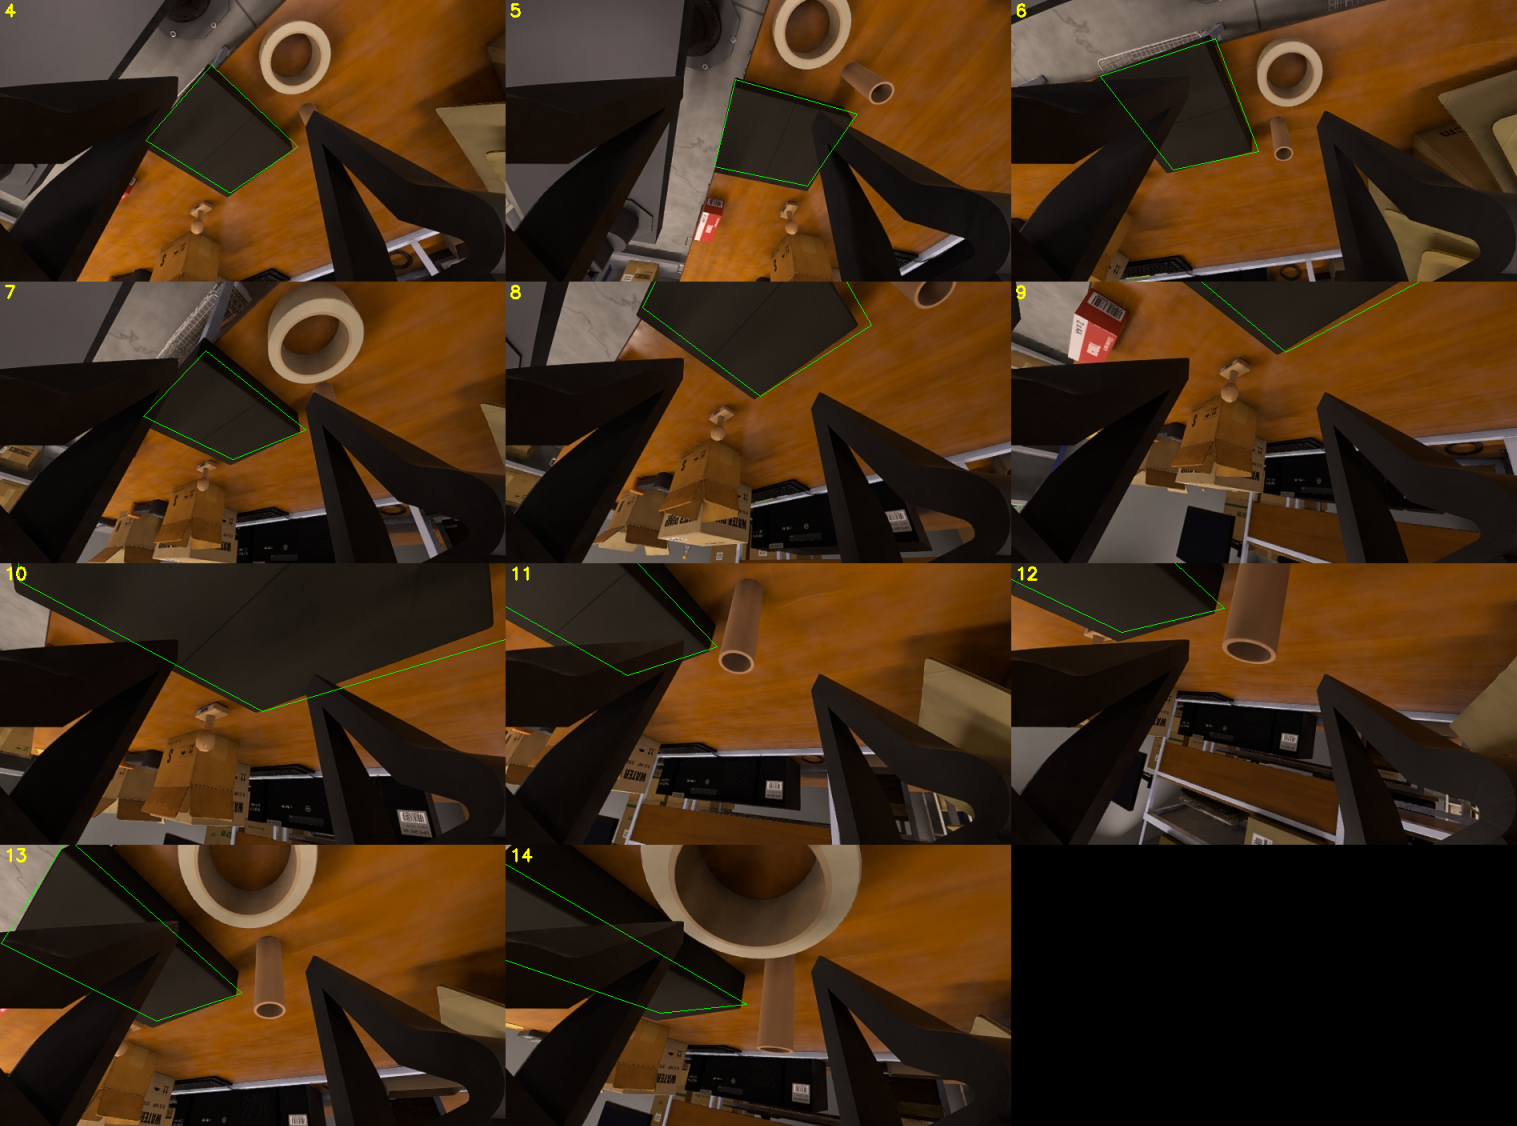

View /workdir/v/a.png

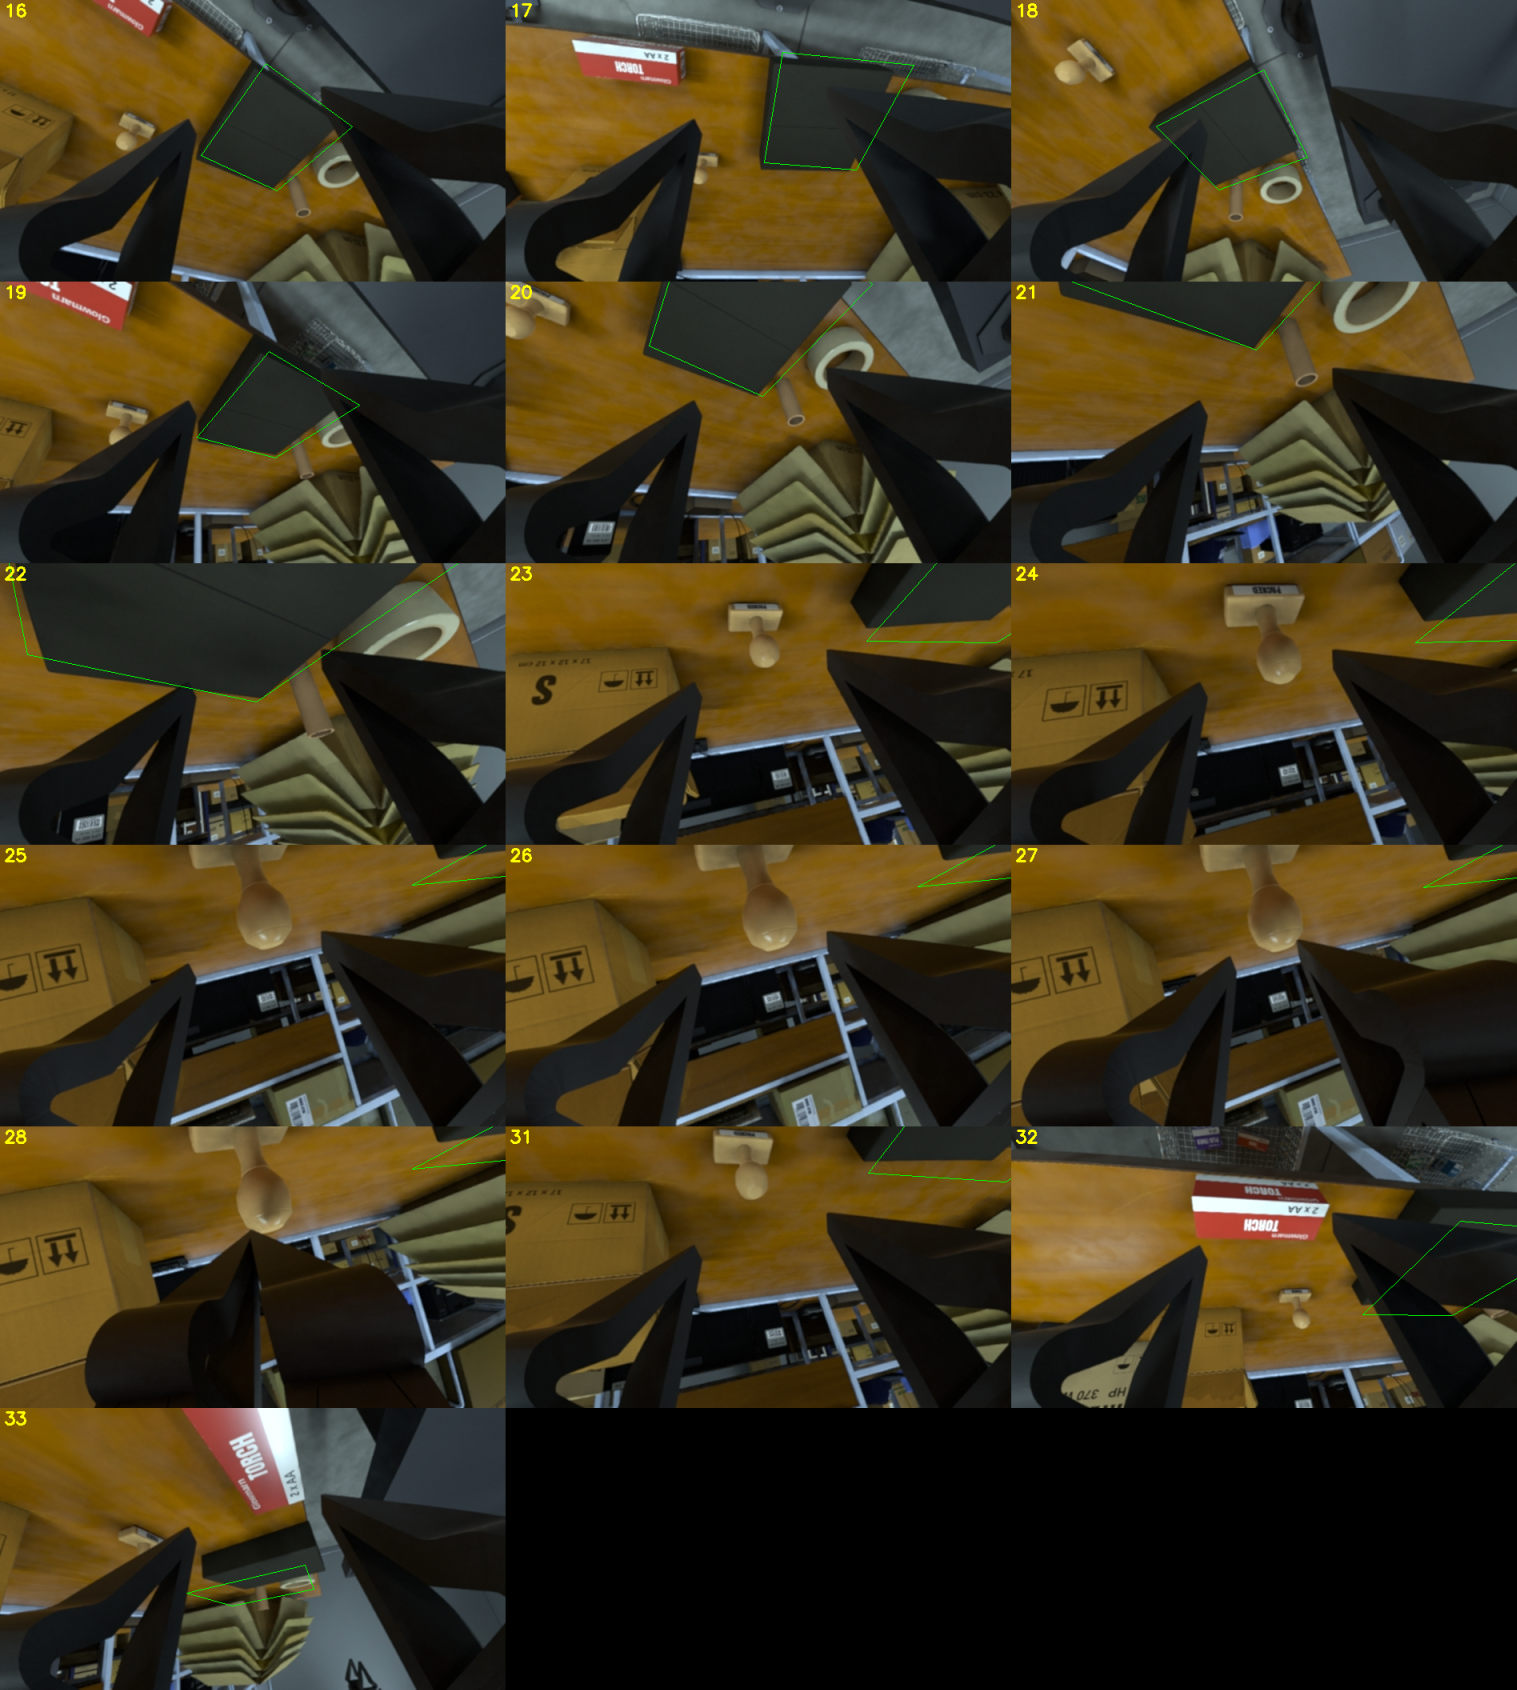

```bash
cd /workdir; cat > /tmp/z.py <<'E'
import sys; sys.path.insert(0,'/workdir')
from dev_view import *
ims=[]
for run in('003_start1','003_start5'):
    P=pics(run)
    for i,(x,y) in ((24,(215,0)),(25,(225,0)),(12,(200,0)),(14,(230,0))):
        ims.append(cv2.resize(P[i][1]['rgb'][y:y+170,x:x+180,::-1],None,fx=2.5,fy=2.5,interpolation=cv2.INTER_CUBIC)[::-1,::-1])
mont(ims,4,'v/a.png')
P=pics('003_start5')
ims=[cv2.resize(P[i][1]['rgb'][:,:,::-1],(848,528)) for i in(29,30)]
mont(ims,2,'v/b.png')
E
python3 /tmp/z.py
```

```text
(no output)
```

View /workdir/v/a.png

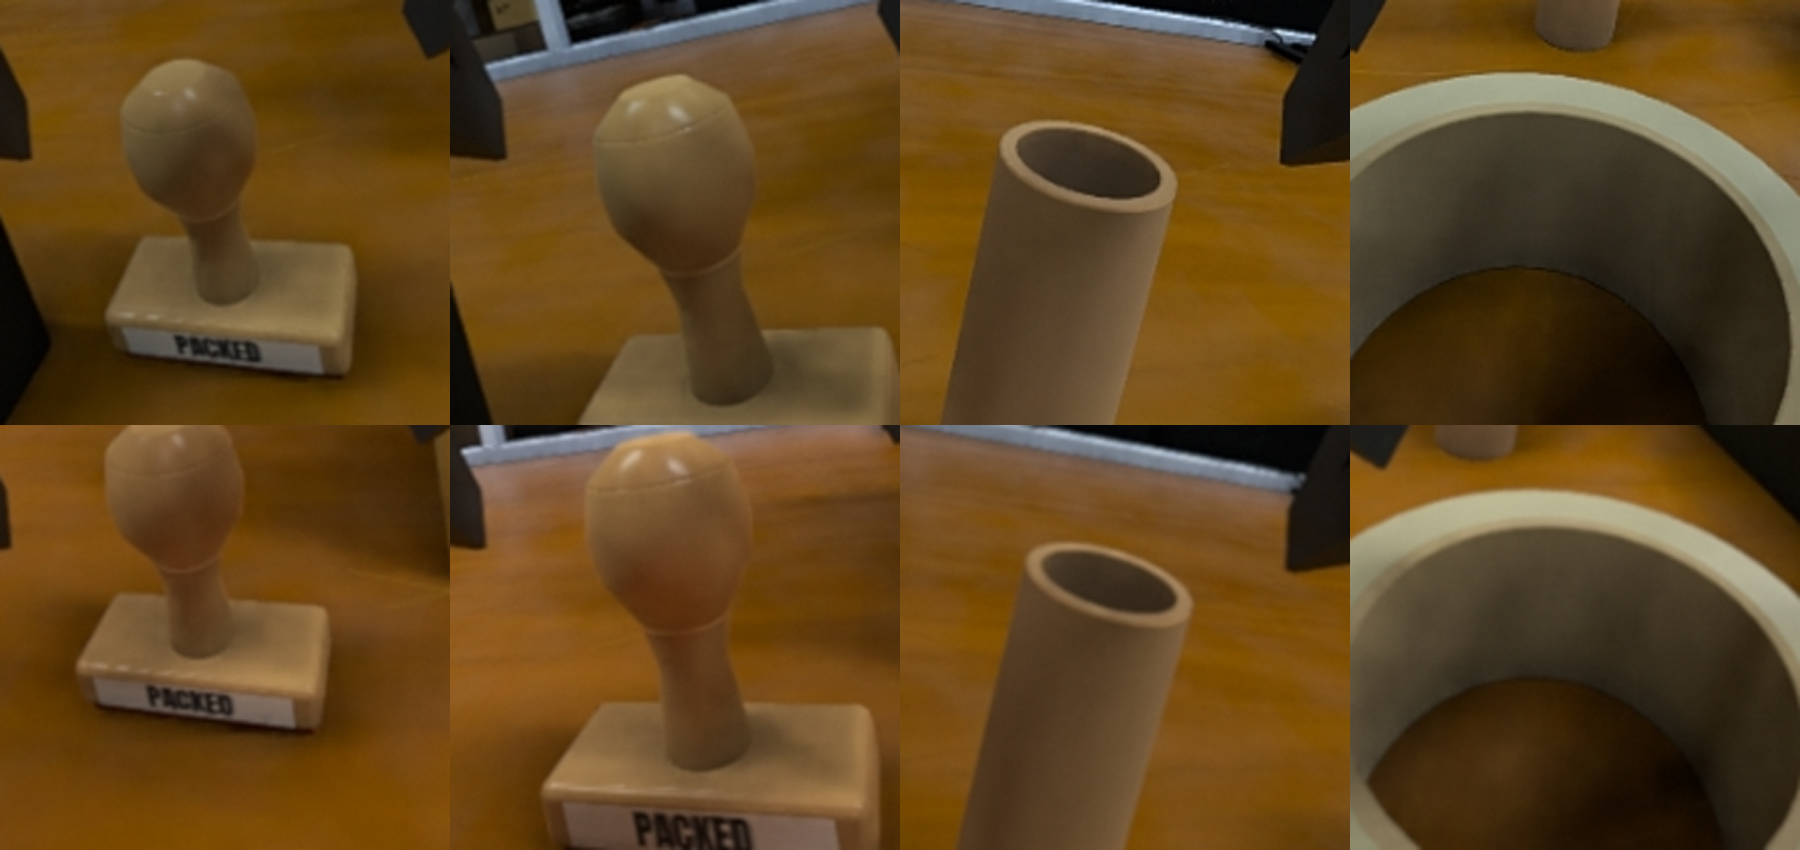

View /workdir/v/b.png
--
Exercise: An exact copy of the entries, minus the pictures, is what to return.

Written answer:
View /workdir/v/a.png


```bash
cd /workdir; cat > /tmp/z.py <<'E'
import sys; sys.path.insert(0,'/workdir')
from dev_view import *
ims=[]
for run in('003_start1','003_start5'):
    P=pics(run)
    for i,(x,y) in ((24,(215,0)),(25,(225,0)),(12,(200,0)),(14,(230,0))):
        ims.append(cv2.resize(P[i][1]['rgb'][y:y+170,x:x+180,::-1],None,fx=2.5,fy=2.5,interpolation=cv2.INTER_CUBIC)[::-1,::-1])
mont(ims,4,'v/a.png')
P=pics('003_start5')
ims=[cv2.resize(P[i][1]['rgb'][:,:,::-1],(848,528)) for i in(29,30)]
mont(ims,2,'v/b.png')
E
python3 /tmp/z.py
```

```text
(no output)
```

View /workdir/v/a.png


View /workdir/v/b.png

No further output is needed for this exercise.